Hey Stephan,

I'd like to point out right away that the code related to your questions is shared by both programs.

regarding your first point: i have a byte[] into which i serialize the data first using a ByteBuffer, and then write that data to a MappedByteBuffer.

regarding synchronization: i couldn't find a way to use elaborate things like semaphores or similar that work between python and java alike.

the data exchange is currently completely synchronous. java writes a record, sets an "isWritten" bit and then repeatedly checks this bit whether it is 0. python repeatedly checks this bit whether it is 1. once that happens, it reads the record, sets the bit to 0 which tells java that it has read the record and can write the next one. this scheme works the same way the other way around.

*NOW,* this may seem ... inefficient, to put it slightly. it is (or rather should be...) way faster (5x) that what we had so far though (asynchronous pipes). (i also tried different schemes that all had no effect, so i decided to stick with the easiest one)

on to your last point: I'm gonna check for that tomorrow.



On 27.8.2014 20:45, Stephan Ewen wrote:
Hi Chesnay!

That is an interesting problem, though hard to judge with the information
we have.

Can you elaborate a bit on the following points:

  - When putting the objects from the Java Flink side into the shared
memory, you need to serialize them. How do you do that? Into a buffer, then
copy that into the shared memory ByteBuffer? Directly?
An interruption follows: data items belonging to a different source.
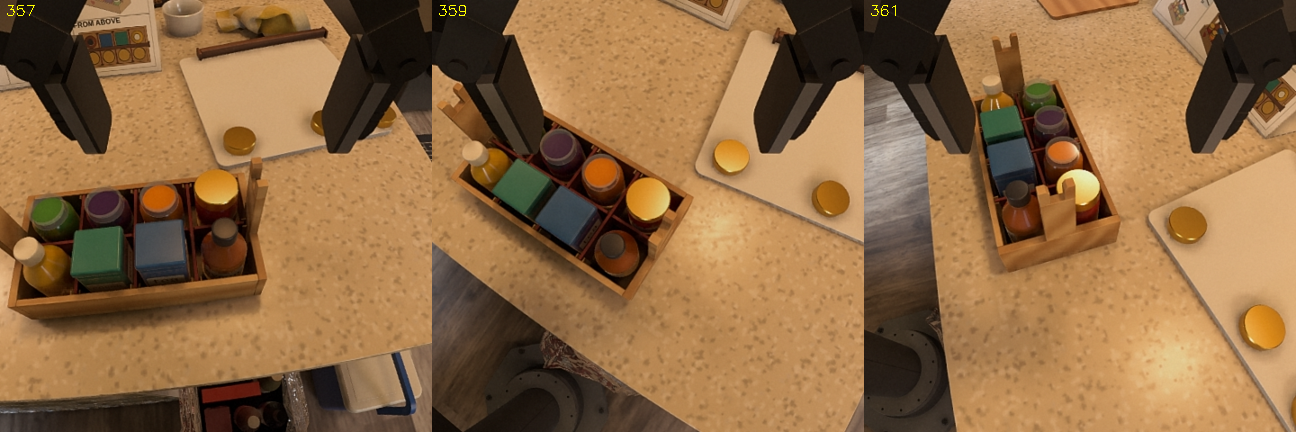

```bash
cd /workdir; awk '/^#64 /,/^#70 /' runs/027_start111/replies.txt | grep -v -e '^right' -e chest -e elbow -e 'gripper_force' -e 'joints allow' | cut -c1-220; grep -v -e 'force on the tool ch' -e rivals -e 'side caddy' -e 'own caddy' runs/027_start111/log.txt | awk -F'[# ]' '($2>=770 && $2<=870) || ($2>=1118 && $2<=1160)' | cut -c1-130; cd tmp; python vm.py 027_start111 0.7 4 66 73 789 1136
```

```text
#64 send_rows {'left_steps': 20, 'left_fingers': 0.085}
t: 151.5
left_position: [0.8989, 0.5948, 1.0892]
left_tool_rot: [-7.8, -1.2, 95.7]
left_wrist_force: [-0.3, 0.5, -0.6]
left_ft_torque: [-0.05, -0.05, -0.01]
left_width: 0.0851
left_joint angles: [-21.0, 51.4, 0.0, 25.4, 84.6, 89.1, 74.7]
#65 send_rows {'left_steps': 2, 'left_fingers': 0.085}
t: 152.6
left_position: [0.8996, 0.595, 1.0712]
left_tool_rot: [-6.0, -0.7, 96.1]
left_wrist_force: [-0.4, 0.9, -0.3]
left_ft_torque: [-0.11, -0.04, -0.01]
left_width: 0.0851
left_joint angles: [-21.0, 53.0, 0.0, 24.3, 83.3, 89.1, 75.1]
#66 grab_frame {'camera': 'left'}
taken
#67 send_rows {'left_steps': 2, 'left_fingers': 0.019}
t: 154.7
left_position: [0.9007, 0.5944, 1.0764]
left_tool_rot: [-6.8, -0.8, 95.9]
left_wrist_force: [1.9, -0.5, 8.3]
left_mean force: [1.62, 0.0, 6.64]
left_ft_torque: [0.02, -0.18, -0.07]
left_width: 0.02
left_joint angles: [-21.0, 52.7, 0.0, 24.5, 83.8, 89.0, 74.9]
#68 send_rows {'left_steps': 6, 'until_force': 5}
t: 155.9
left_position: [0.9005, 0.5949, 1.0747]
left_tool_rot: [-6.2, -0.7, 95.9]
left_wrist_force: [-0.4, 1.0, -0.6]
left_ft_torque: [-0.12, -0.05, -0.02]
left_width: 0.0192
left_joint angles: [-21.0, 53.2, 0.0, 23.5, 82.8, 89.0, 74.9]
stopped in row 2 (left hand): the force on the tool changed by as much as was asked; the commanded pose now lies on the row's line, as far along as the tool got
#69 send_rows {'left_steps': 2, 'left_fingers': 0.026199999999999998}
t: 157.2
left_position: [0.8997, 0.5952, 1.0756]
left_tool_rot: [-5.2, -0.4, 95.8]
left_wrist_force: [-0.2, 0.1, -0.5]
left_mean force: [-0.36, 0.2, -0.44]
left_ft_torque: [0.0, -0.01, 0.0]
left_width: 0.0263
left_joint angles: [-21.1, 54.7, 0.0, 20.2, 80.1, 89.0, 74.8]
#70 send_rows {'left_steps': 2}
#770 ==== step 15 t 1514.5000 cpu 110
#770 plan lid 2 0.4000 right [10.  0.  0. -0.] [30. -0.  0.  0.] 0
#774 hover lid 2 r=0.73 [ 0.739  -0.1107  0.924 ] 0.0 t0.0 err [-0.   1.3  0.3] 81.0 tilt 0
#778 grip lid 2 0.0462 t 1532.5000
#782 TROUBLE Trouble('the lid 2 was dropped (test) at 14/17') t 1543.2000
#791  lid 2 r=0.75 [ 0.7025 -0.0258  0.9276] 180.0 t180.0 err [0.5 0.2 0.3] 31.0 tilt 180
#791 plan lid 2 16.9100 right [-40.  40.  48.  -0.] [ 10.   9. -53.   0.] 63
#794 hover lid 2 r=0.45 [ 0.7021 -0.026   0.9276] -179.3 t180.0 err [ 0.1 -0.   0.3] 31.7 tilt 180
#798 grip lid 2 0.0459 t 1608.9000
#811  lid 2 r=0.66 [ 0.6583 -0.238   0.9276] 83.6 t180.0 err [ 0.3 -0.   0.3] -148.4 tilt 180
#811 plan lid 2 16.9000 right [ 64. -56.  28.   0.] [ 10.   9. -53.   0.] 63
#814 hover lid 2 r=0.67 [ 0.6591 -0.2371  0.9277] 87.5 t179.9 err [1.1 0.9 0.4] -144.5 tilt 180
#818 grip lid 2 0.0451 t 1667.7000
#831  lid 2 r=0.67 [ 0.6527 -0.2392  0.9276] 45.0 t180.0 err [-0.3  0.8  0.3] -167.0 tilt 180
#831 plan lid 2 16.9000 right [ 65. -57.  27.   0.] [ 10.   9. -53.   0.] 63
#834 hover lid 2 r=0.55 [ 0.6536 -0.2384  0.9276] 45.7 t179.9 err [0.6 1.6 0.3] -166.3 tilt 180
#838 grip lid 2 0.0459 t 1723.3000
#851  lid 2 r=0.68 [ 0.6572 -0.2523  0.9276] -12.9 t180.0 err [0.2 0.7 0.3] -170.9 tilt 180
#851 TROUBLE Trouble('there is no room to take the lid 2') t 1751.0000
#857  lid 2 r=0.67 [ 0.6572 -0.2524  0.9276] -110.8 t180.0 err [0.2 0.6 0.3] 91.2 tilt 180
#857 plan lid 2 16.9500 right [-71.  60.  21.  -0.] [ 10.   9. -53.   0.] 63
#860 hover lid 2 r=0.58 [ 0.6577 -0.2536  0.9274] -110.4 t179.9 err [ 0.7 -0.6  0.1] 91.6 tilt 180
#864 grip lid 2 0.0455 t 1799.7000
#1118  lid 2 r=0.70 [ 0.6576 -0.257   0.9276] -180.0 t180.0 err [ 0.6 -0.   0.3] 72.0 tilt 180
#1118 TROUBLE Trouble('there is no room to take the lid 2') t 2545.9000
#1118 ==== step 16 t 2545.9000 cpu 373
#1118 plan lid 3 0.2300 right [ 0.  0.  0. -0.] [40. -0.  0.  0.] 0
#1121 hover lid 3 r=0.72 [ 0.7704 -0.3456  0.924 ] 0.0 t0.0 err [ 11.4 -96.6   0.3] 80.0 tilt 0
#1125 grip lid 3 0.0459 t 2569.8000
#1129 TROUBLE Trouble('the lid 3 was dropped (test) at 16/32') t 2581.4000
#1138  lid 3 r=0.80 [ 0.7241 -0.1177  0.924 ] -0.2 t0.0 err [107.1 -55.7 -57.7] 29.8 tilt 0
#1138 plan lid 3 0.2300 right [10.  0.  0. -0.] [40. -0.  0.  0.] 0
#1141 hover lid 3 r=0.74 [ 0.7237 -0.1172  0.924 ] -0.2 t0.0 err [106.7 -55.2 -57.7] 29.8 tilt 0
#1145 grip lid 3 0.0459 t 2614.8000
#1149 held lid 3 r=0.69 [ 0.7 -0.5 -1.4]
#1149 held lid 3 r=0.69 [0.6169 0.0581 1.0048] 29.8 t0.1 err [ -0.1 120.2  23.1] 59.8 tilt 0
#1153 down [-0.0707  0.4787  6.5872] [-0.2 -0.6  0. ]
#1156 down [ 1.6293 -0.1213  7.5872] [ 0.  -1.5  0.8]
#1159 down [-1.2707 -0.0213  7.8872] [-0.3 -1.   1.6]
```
  - Shared memory access has to be somehow controlled. The pipes give you
flow control for free (blocking write calls when the stream consumer is
busy). What do you do for the shared memory? Usually, one uses semaphores,
or, in java File(Range)Locks to coordinate access and block until memory
regions are made available. Can you check if there are some busy waiting
parts in you code?

  - More general: The code is slower, but does it burn CPU cycles in its
slowness or is it waiting for locks / monitors / conditions ?

Stephan



On Wed, Aug 27, 2014 at 8:34 PM, Chesnay Schepler <
[email protected]> wrote:

Hello everyone,

This will be some kind of brainstorming question.

As some of you may know I am currently working on the Python API. The most
crucial part here is how the data is exchanged between Java and Python.
Up to this point we used pipes for this, but switched recently to memory
mapped files in hopes of increasing the (lacking) performance.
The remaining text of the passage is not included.